Velia María Hontoria Álvarez

Dicen que el amor y la eternidad, son de las ambiciones que todas las personas, secreta o abiertamente anhelamos y quizá sea así; pues la necesidad de afecto y cariño está en cada uno, es el alimento que necesita el alma para no enfermar de tristeza o agobio; es el reconocimiento, que hacemos y nos hacen, afirmándonos el derecho a existir. Mientras que la eternidad, es una ansía que clama inmortalidad, tal vez por la aspiración divina, de acercarnos a Dios.

Por el amor se trabaja, se lucha, se abona y siembra, mientras que el camino a la inmortalidad, únicamente puede ser recorrido con los pasos de Dios, es la gloria que perdura a través de los tiempos y esta alimentado, en buena medida, con las estructuras de las tradiciones, con la fuerza de las acciones, que hablan de constancia y tenacidad, que hacen su marcaje de grandeza, para dejar la seña que perdura, por encima de nuestras debilidades.

Esto viene a colación, pues nuestro hermoso concierto Navideño está por llegar, y, aunque el anterior ayuntamiento agotó y exprimió todo el presupuesto –quizá para evitar tan afortunado evento- la fortaleza del Conservatorio, la tenacidad de sus equipos, con la voluntad de muchos, en esa búsqueda por perseverar en la tradición, logró con bien poco recurso económico, más excedido en talento, que la magia se diera, para que podamos escuchar y disfrutar de nuestro TRADICIONAL CONCIERTO NAVIDEÑO, ahora en nuestro nuevo teatro de la ciudad.

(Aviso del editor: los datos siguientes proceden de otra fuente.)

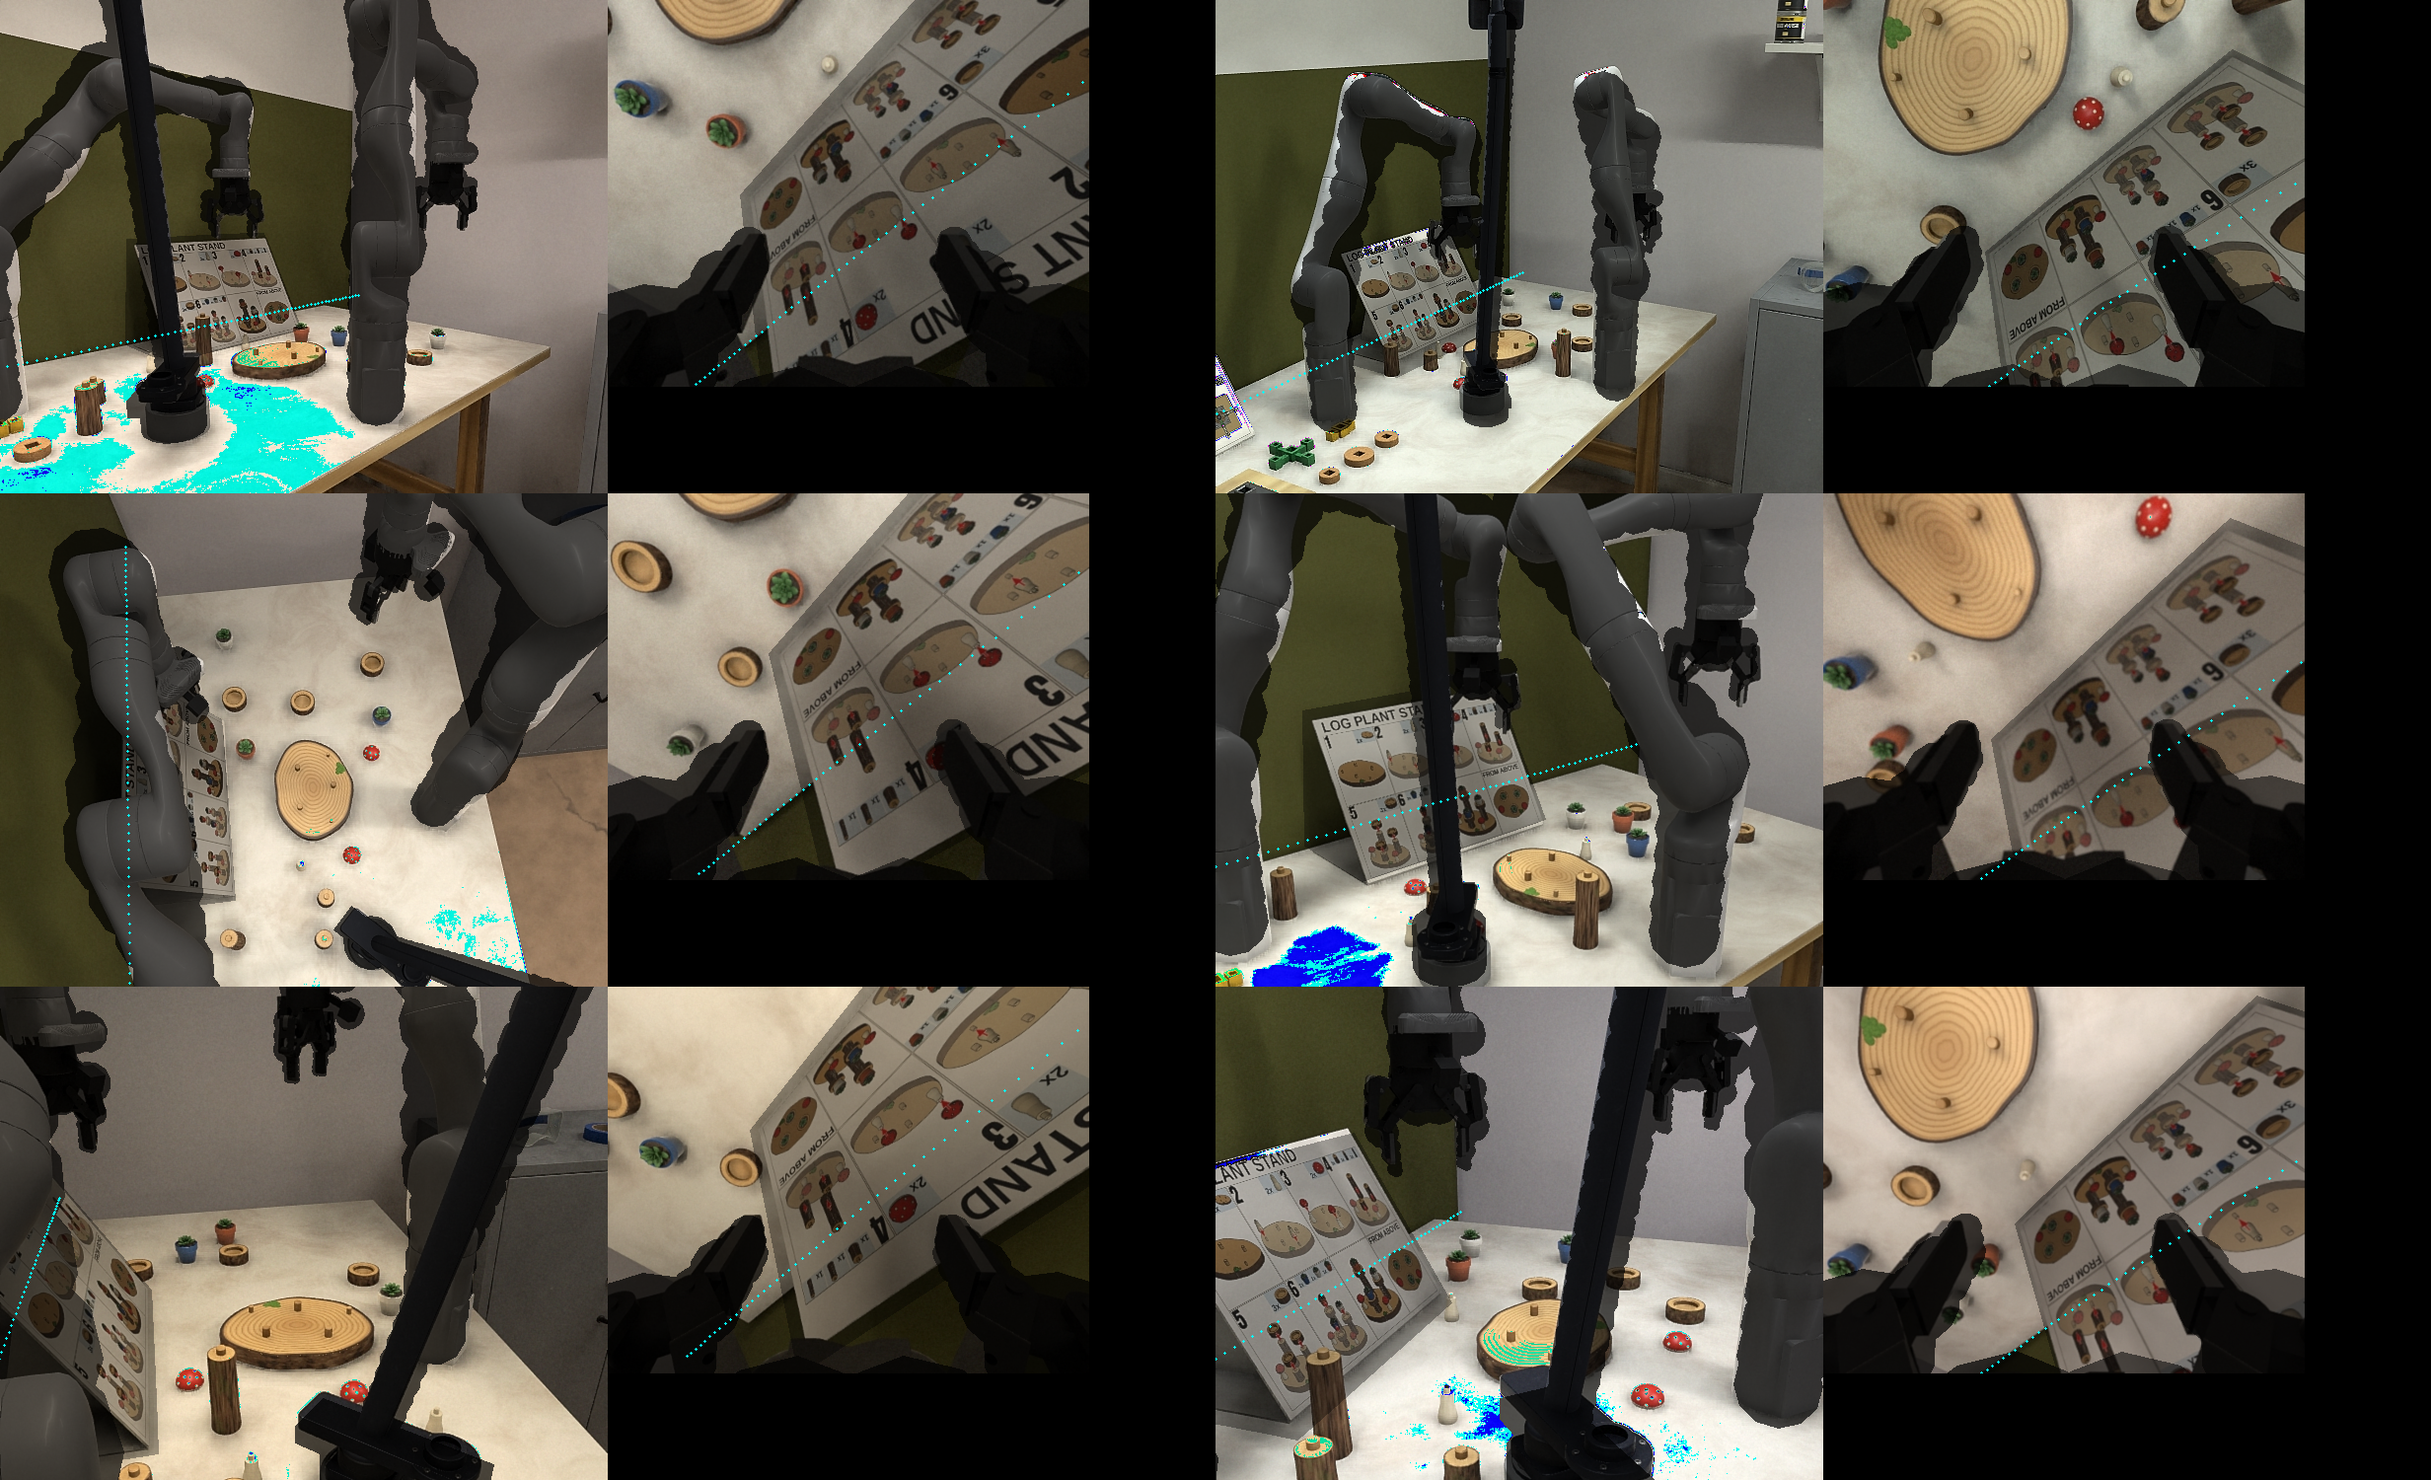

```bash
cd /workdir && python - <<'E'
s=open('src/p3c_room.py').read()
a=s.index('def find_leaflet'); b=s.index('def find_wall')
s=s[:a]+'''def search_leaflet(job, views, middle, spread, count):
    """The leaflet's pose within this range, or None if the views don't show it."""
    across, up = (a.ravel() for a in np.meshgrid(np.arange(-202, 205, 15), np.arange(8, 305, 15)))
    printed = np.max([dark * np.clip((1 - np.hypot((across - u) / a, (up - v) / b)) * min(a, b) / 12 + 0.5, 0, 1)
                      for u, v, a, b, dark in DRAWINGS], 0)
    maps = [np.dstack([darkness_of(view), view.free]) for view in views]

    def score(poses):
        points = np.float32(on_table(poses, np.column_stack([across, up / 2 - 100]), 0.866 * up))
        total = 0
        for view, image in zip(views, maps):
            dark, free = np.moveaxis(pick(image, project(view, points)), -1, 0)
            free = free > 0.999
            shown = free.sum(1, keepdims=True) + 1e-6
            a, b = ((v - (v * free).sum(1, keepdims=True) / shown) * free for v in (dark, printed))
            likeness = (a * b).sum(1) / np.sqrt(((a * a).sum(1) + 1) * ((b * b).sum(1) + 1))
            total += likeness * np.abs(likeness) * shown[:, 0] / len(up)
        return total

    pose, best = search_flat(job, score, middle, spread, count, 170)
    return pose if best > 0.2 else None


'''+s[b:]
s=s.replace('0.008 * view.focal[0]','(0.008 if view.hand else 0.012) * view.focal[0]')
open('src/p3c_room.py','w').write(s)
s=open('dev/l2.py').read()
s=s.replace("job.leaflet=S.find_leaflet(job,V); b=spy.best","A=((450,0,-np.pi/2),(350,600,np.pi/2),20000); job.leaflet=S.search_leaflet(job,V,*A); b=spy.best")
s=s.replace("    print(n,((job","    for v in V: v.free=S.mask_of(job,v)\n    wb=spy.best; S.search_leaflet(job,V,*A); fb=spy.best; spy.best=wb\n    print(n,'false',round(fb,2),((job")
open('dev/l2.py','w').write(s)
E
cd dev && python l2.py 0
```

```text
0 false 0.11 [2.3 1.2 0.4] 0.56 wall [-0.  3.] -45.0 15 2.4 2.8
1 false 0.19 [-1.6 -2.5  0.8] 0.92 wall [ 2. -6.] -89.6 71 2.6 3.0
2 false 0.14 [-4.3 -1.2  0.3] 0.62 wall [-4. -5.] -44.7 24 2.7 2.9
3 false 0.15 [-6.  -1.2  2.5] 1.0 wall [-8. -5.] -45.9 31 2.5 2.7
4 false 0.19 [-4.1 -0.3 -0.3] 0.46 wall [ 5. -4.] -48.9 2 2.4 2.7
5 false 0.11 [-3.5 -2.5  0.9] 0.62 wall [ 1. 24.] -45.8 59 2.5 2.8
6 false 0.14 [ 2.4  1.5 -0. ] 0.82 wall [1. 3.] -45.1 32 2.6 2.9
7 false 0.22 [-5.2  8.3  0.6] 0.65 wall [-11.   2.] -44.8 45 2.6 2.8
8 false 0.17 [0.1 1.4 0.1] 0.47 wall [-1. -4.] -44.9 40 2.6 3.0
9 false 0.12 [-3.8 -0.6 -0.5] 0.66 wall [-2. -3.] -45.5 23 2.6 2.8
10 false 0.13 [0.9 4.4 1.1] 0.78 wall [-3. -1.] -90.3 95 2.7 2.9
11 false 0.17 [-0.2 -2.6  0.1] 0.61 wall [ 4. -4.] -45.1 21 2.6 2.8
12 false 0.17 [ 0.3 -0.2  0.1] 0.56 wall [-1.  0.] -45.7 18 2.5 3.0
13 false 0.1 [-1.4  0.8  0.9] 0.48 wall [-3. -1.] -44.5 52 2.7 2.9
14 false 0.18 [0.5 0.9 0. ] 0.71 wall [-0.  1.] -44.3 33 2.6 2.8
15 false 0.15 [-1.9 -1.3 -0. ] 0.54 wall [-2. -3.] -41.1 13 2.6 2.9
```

En esta ocasión, a diferencia de años anteriores, tendrá un costo, no podrá realizarse en la Calzada, bien sé que muchos pagaran con esfuerzo, más también reconozco, que todos lo haremos con profunda gratitud, en la bienaventuranza, de quienes reclaman tiempos mejores.

En la esperanza, de continuar forjando eternidad, son las huellas que dejamos todos y cada uno de los residentes celayenses; pues de alguna mágica manera, solo por el hecho de asistir, nos transformamos en personajes de este evento glorioso, hacemos historia y en sus anales queda registro.

Acudir es participar, en esta tu tierra y casa; habla de quiénes somos los celayenses, habitantes de este suelo plano, bendecido por la Purísima y perfumado por su deliciosa cajeta.

Al presentarnos, unimos los hilos de quienes se fueron y nos regala instantes, que rozan el dintel de la inmortalidad. Este concierto, habla de unión fraterna, de la cofradía de tradiciones, inculcadas por nuestros mayores en respeto por y hacia la paz.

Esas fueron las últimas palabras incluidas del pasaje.